The negotiations with NASSCO have resulted in them exposing even more what their aims are. The two main demands of the strike are 1) Rehire all the 17 people fired and 2) Total amnesty for the strikers. The Company wants to split up the two demands–saying they would give partial amnesty to the strikers, but they won’t rehire the 17 fired. Trying to split up the workers, setting the body of workers against its fighting leadership–they have to try and cut off the head in order to control the body.

The strike continues–the yard is still shut down.

The situation is forcing NASSCO workers to deal with what’s at the bottom of this whole situation. They know that if the union gets busted, there’s no talk of getting a decent contract in ’81. They got a taste of worker’s rule when they took over the ship launching and put the Navy and NASSCO in their place. They’ve got 300 pigs to contend with, just to maintain their picket lines. And they know through their own sweat and blood that it’s workers who build the ships and make the yards move. They got a good taste of what fascism will mean in this country, but the alternative has to be clear. Workers’ rule is the only thing that can beat back this inflation, war preparations, fascism, and cut off the money-grubbing hands of the monopoly capitalist class. One worker had part of the answer, as he chanted, “We are the working class” to the pigs. The more crucial part of the answer is “the working class has to fight for workers’ rule.”

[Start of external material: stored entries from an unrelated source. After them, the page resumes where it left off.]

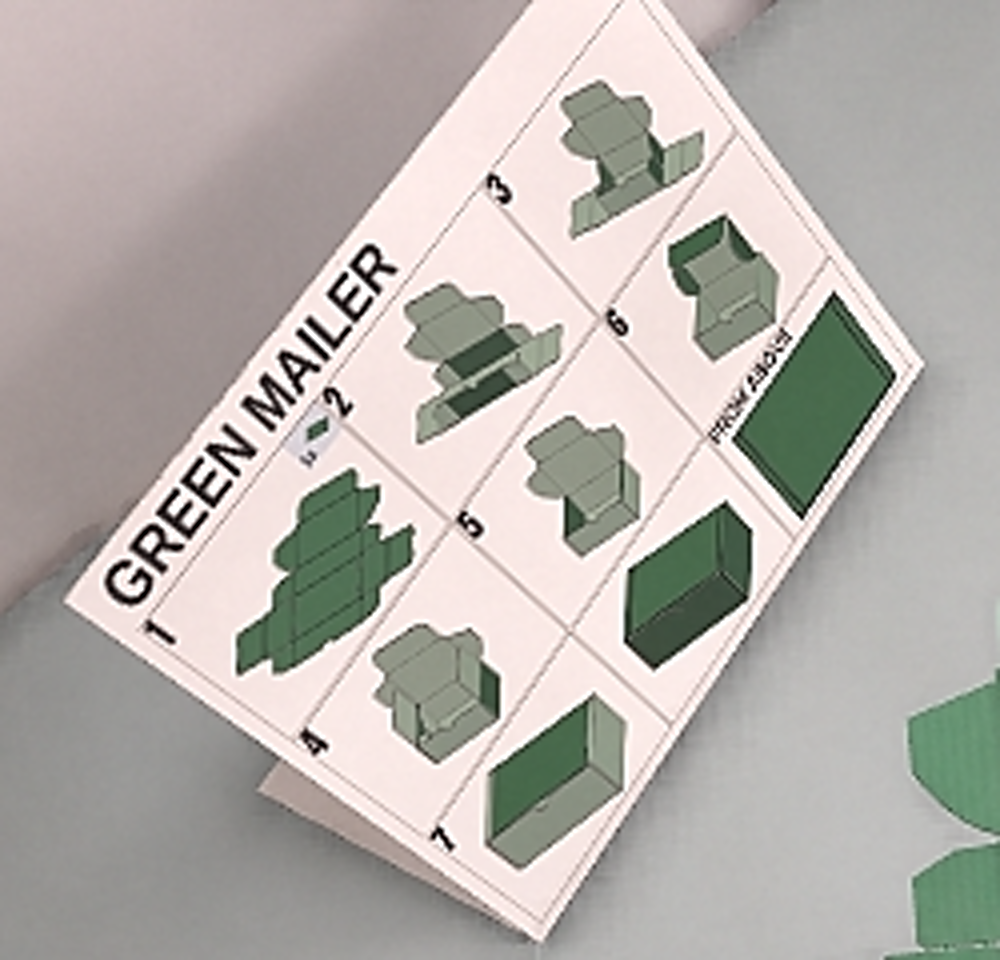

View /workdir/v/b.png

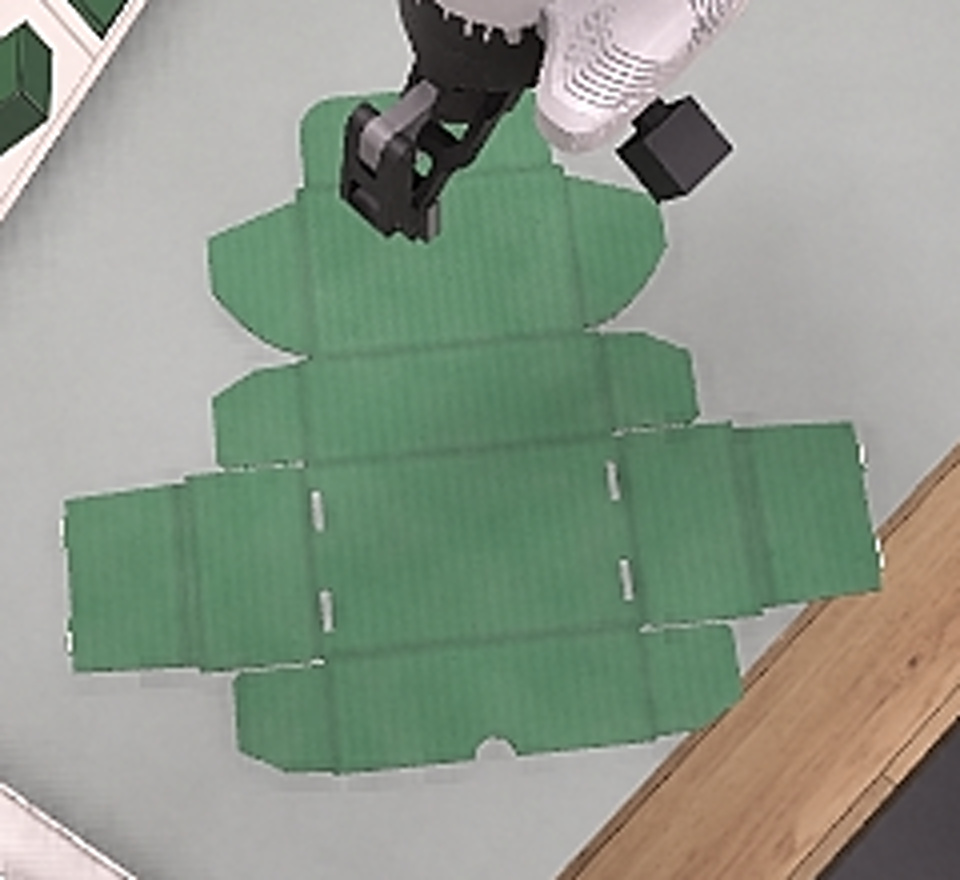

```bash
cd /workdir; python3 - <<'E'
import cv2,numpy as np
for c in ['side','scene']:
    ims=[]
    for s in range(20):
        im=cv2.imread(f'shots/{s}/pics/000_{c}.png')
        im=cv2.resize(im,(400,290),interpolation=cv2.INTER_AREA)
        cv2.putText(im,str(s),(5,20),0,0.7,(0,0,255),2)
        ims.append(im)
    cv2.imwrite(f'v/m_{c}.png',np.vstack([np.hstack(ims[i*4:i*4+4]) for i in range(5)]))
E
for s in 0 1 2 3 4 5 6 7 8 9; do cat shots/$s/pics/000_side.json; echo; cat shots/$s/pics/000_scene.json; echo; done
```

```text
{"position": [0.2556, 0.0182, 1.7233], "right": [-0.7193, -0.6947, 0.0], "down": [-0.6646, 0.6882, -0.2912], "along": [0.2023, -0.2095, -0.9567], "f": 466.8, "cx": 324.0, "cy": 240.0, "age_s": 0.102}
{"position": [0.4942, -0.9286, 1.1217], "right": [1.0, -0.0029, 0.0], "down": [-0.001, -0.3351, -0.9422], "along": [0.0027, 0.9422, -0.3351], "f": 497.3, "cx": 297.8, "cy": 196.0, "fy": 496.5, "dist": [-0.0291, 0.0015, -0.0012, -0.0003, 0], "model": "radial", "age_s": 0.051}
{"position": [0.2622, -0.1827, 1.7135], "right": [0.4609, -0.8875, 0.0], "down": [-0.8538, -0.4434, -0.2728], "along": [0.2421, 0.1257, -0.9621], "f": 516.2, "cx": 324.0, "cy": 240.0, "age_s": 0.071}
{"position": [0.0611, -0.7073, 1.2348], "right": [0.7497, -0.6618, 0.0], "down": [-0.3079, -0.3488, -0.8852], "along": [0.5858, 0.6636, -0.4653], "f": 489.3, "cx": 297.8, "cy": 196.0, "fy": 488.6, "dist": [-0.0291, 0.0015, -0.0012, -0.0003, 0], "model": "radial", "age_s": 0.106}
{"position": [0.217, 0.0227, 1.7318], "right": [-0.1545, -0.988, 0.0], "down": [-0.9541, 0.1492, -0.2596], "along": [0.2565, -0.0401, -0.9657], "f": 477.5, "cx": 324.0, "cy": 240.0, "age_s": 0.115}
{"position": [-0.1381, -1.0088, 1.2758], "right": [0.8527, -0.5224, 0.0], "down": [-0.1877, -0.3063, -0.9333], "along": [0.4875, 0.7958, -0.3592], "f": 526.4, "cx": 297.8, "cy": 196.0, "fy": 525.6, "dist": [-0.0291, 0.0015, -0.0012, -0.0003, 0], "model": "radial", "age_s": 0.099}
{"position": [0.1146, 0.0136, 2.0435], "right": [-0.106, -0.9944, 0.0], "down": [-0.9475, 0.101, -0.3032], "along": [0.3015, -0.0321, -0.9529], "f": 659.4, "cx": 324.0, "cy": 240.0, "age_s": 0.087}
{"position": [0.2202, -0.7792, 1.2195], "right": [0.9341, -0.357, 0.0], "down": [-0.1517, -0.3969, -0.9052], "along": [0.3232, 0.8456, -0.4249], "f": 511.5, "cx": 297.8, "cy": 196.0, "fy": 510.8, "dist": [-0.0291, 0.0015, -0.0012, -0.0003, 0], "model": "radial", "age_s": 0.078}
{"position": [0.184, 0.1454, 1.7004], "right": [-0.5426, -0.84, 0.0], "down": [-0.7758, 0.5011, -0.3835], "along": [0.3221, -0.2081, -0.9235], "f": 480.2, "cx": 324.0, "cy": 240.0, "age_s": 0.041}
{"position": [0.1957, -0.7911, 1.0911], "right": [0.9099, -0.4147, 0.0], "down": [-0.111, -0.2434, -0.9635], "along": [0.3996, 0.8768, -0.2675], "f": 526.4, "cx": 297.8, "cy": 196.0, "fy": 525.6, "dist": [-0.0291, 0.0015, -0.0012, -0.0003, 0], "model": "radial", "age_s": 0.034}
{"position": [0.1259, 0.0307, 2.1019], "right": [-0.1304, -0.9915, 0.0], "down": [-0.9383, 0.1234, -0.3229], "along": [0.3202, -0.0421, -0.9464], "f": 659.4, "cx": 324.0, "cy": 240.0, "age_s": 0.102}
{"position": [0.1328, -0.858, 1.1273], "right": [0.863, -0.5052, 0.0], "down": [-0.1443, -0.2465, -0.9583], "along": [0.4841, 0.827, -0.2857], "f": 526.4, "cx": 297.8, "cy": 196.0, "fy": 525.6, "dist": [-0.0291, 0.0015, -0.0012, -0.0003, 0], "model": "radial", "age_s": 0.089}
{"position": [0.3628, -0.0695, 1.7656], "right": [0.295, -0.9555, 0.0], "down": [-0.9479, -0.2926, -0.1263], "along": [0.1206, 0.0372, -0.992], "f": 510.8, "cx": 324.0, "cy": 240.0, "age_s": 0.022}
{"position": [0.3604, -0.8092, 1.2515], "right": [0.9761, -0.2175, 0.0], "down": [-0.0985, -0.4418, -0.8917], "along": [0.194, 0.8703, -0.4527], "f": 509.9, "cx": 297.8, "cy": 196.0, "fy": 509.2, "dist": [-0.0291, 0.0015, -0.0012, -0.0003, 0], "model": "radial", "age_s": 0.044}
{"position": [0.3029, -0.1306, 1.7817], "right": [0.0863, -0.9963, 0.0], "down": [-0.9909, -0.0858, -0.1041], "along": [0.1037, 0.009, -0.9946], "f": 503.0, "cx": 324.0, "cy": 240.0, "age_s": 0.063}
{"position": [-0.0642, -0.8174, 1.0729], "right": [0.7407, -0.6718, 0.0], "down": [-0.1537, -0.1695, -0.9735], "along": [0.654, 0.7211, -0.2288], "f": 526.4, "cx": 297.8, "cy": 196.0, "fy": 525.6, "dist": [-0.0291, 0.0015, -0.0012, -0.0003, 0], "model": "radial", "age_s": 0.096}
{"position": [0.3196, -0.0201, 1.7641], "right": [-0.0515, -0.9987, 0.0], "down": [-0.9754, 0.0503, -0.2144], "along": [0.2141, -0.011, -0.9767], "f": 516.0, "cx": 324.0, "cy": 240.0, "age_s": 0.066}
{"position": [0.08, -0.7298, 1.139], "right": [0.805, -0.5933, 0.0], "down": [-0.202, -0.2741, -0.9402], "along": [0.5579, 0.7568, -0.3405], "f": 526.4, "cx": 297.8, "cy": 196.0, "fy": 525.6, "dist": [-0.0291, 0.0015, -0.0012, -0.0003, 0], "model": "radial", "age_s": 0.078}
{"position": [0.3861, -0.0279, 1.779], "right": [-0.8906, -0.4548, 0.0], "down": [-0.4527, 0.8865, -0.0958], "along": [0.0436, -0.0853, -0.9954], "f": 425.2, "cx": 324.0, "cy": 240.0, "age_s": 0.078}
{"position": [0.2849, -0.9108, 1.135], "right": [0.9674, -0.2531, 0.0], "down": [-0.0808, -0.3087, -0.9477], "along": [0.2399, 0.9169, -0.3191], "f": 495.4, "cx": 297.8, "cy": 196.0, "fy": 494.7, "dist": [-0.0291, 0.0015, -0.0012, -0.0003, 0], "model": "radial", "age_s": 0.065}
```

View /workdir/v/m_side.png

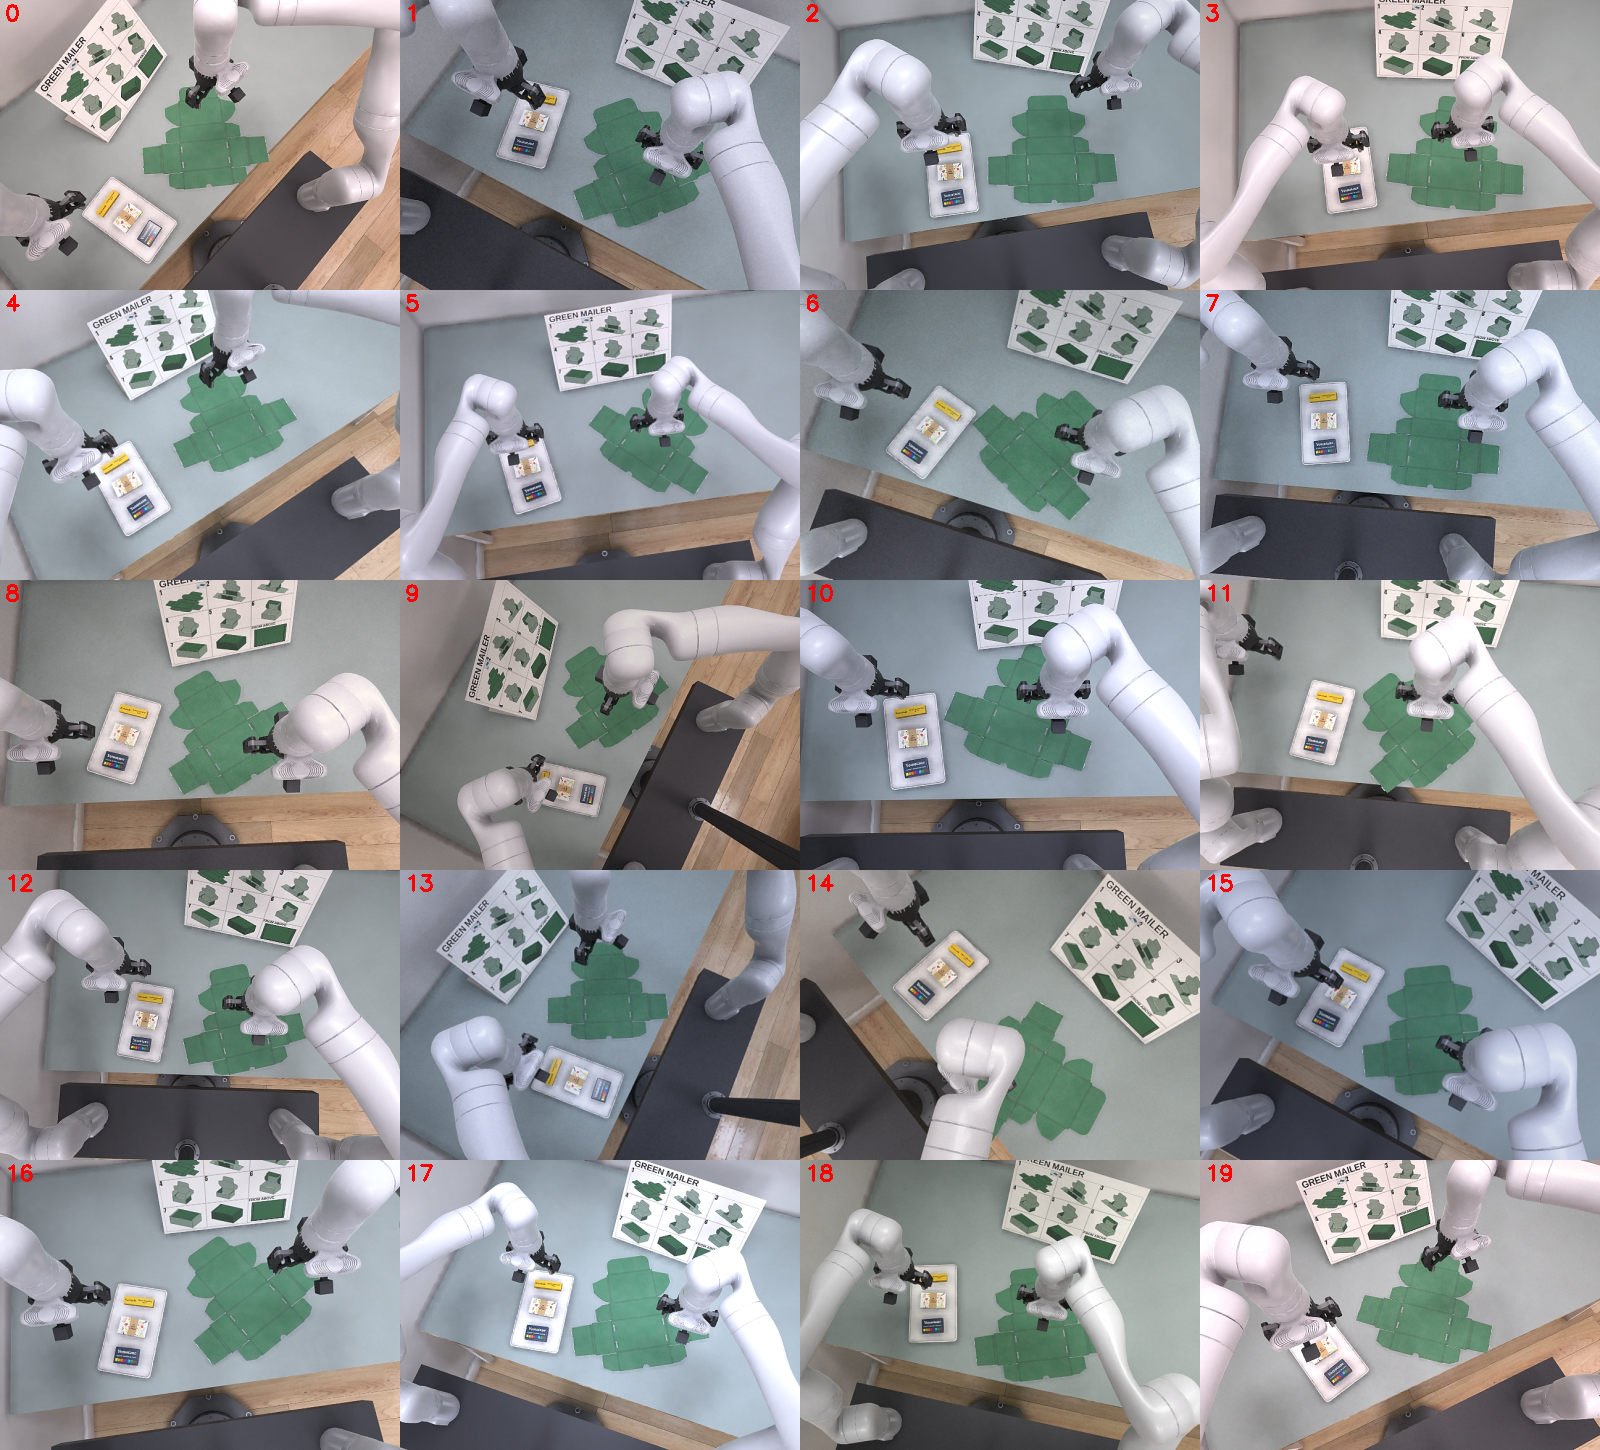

Socialism, Not Fascism for the 80’s!

As of Aug. 10, two negotiators of the strike, Miguel Salas and Remldo Inchaurregui, both ironworkers and business agents of Local 627, were fired by NASSCO. A total of 20 workers were arrested who if convicted would be fired. Pressured by the court injunction and the lack of support from the International which sent a letter urging everyone to go back to work, and the San Diego Building Trades Council which refused to endorse the strike, workers voted on Thursday to go back to work on Monday. The spirit of going back is to “take the war back inside.” The situation’ is still so hot that the workers could go back out anytime.

The company seized the opportunity to lay out two conditions in exchange for the demand for amnesty for all workers on strike. One, the company does not want the scabs to be prosecuted and two, the union can only meet with its members on a one to one basis, thus prohibiting the union from holding lunch time meetings in the parking lots and in the yards. This is the clearest example of union busting. Both conditions were rejected by the union. Furthermore, the Local is seeking the International’s promise to sanction all future strikes. Meanwhile, a lot of spontaneous activities of sabotage are being conducted by the workers inside the yard to show NASSCO where the workers are at. NASSCO responded by beefing up security in the yard.

We Are The Working Class, Fight for Workers’ Rule!